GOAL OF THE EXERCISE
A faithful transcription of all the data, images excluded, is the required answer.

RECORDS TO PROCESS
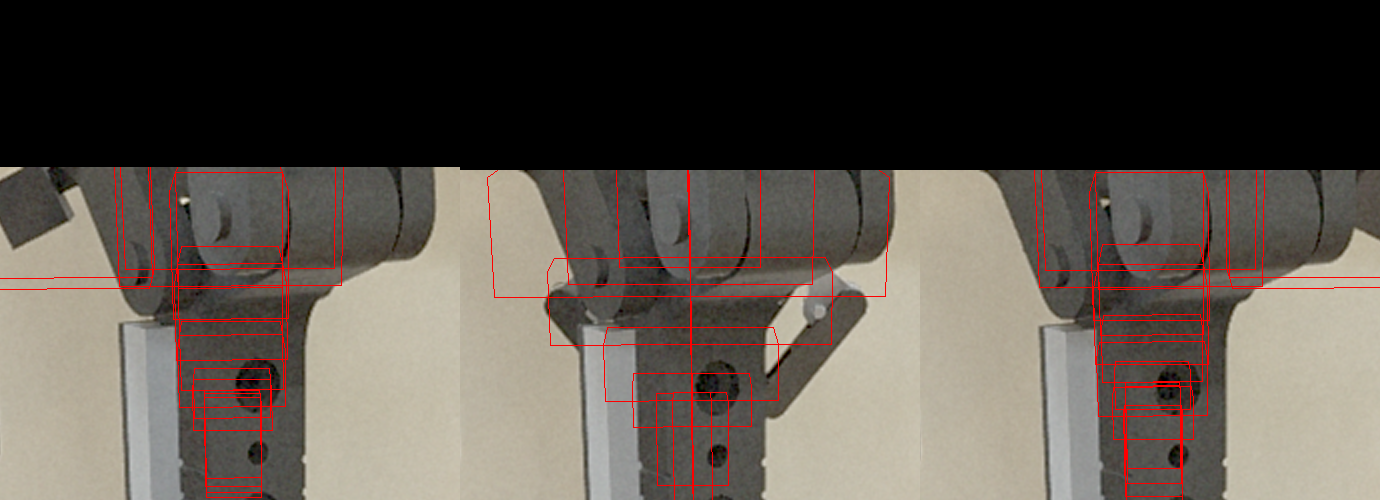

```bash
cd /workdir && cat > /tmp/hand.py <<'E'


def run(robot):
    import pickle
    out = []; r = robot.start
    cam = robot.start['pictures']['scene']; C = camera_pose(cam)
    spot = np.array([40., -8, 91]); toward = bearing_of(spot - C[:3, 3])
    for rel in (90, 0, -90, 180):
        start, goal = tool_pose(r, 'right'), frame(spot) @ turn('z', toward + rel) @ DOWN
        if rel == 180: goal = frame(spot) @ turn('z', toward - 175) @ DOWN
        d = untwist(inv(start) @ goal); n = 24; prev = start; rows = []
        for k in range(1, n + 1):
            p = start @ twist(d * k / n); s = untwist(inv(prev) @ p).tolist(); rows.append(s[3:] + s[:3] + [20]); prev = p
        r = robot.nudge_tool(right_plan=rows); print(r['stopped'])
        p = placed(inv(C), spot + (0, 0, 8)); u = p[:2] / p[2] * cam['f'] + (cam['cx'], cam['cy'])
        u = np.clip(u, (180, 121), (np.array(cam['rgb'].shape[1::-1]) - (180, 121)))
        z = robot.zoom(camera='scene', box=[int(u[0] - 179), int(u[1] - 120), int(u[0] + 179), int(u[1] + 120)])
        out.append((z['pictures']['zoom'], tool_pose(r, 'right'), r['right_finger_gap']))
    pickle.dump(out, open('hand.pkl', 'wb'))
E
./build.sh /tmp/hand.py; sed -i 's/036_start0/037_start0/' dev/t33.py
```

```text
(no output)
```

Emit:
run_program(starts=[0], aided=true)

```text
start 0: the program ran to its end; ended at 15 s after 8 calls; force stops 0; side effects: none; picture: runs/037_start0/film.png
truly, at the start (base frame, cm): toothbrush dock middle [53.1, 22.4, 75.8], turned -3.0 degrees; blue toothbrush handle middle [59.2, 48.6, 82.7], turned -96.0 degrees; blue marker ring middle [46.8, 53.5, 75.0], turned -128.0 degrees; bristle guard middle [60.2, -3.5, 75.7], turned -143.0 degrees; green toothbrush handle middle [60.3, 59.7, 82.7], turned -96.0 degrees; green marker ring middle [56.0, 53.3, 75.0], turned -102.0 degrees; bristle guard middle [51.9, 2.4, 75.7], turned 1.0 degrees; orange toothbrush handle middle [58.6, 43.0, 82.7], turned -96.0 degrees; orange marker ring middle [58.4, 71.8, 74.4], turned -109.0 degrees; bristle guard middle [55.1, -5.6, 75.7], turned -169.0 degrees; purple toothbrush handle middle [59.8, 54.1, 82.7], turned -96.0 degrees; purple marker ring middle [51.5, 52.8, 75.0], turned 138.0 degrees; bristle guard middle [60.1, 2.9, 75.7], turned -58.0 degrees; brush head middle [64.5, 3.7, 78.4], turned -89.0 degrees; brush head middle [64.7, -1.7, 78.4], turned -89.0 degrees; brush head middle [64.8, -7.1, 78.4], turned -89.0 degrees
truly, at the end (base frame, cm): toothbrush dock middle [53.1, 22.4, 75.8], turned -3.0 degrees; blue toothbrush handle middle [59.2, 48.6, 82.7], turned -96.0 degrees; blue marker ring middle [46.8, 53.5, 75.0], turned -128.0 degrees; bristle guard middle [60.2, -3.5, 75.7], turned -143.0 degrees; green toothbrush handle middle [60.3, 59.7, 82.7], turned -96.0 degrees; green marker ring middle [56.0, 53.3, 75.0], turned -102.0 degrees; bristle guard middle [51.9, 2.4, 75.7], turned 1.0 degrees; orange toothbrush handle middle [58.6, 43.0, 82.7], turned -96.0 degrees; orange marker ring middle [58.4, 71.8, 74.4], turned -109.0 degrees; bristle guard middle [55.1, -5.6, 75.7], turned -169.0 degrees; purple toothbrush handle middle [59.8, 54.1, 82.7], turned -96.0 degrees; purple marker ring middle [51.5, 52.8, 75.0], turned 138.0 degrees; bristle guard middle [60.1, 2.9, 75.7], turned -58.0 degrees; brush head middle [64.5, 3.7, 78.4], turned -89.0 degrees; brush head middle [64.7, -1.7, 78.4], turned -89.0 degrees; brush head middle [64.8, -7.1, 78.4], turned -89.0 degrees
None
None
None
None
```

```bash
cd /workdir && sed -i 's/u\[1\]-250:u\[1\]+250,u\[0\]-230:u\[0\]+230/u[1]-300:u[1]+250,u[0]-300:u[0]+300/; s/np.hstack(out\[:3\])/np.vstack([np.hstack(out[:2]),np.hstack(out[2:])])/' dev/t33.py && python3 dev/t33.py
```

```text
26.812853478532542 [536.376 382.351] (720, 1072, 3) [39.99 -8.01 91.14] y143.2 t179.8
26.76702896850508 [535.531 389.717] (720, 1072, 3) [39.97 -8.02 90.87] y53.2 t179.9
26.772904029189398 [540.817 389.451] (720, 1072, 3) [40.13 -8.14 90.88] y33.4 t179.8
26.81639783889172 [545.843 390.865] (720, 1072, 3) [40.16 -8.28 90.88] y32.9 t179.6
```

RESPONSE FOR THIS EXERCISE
```bash
cd /workdir && cat > /tmp/hand.py <<'E'


def run(robot):
    import pickle
    out = []; r = robot.start
    cam = robot.start['pictures']['scene']; C = camera_pose(cam)
    spot = np.array([40., -8, 91]); toward = bearing_of(spot - C[:3, 3])
    for rel in (90, 0, -90, 180):
        start, goal = tool_pose(r, 'right'), frame(spot) @ turn('z', toward + rel) @ DOWN
        if rel == 180: goal = frame(spot) @ turn('z', toward - 175) @ DOWN
        d = untwist(inv(start) @ goal); n = 24; prev = start; rows = []
        for k in range(1, n + 1):
            p = start @ twist(d * k / n); s = untwist(inv(prev) @ p).tolist(); rows.append(s[3:] + s[:3] + [20]); prev = p
        r = robot.nudge_tool(right_plan=rows); print(r['stopped'])
        p = placed(inv(C), spot + (0, 0, 8)); u = p[:2] / p[2] * cam['f'] + (cam['cx'], cam['cy'])
        u = np.clip(u, (180, 121), (np.array(cam['rgb'].shape[1::-1]) - (180, 121)))
        z = robot.zoom(camera='scene', box=[int(u[0] - 179), int(u[1] - 120), int(u[0] + 179), int(u[1] + 120)])
        out.append((z['pictures']['zoom'], tool_pose(r, 'right'), r['right_finger_gap']))
    pickle.dump(out, open('hand.pkl', 'wb'))
E
./build.sh /tmp/hand.py; sed -i 's/036_start0/037_start0/' dev/t33.py
```

```text
(no output)
```

Emit:
run_program(starts=[0], aided=true)

```text
start 0: the program ran to its end; ended at 15 s after 8 calls; force stops 0; side effects: none; picture: runs/037_start0/film.png
truly, at the start (base frame, cm): toothbrush dock middle [53.1, 22.4, 75.8], turned -3.0 degrees; blue toothbrush handle middle [59.2, 48.6, 82.7], turned -96.0 degrees; blue marker ring middle [46.8, 53.5, 75.0], turned -128.0 degrees; bristle guard middle [60.2, -3.5, 75.7], turned -143.0 degrees; green toothbrush handle middle [60.3, 59.7, 82.7], turned -96.0 degrees; green marker ring middle [56.0, 53.3, 75.0], turned -102.0 degrees; bristle guard middle [51.9, 2.4, 75.7], turned 1.0 degrees; orange toothbrush handle middle [58.6, 43.0, 82.7], turned -96.0 degrees; orange marker ring middle [58.4, 71.8, 74.4], turned -109.0 degrees; bristle guard middle [55.1, -5.6, 75.7], turned -169.0 degrees; purple toothbrush handle middle [59.8, 54.1, 82.7], turned -96.0 degrees; purple marker ring middle [51.5, 52.8, 75.0], turned 138.0 degrees; bristle guard middle [60.1, 2.9, 75.7], turned -58.0 degrees; brush head middle [64.5, 3.7, 78.4], turned -89.0 degrees; brush head middle [64.7, -1.7, 78.4], turned -89.0 degrees; brush head middle [64.8, -7.1, 78.4], turned -89.0 degrees
truly, at the end (base frame, cm): toothbrush dock middle [53.1, 22.4, 75.8], turned -3.0 degrees; blue toothbrush handle middle [59.2, 48.6, 82.7], turned -96.0 degrees; blue marker ring middle [46.8, 53.5, 75.0], turned -128.0 degrees; bristle guard middle [60.2, -3.5, 75.7], turned -143.0 degrees; green toothbrush handle middle [60.3, 59.7, 82.7], turned -96.0 degrees; green marker ring middle [56.0, 53.3, 75.0], turned -102.0 degrees; bristle guard middle [51.9, 2.4, 75.7], turned 1.0 degrees; orange toothbrush handle middle [58.6, 43.0, 82.7], turned -96.0 degrees; orange marker ring middle [58.4, 71.8, 74.4], turned -109.0 degrees; bristle guard middle [55.1, -5.6, 75.7], turned -169.0 degrees; purple toothbrush handle middle [59.8, 54.1, 82.7], turned -96.0 degrees; purple marker ring middle [51.5, 52.8, 75.0], turned 138.0 degrees; bristle guard middle [60.1, 2.9, 75.7], turned -58.0 degrees; brush head middle [64.5, 3.7, 78.4], turned -89.0 degrees; brush head middle [64.7, -1.7, 78.4], turned -89.0 degrees; brush head middle [64.8, -7.1, 78.4], turned -89.0 degrees
None
None
None
None
```

```bash
cd /workdir && sed -i 's/u\[1\]-250:u\[1\]+250,u\[0\]-230:u\[0\]+230/u[1]-300:u[1]+250,u[0]-300:u[0]+300/; s/np.hstack(out\[:3\])/np.vstack([np.hstack(out[:2]),np.hstack(out[2:])])/' dev/t33.py && python3 dev/t33.py
```

```text
26.812853478532542 [536.376 382.351] (720, 1072, 3) [39.99 -8.01 91.14] y143.2 t179.8
26.76702896850508 [535.531 389.717] (720, 1072, 3) [39.97 -8.02 90.87] y53.2 t179.9
26.772904029189398 [540.817 389.451] (720, 1072, 3) [40.13 -8.14 90.88] y33.4 t179.8
26.81639783889172 [545.843 390.865] (720, 1072, 3) [40.16 -8.28 90.88] y32.9 t179.6
```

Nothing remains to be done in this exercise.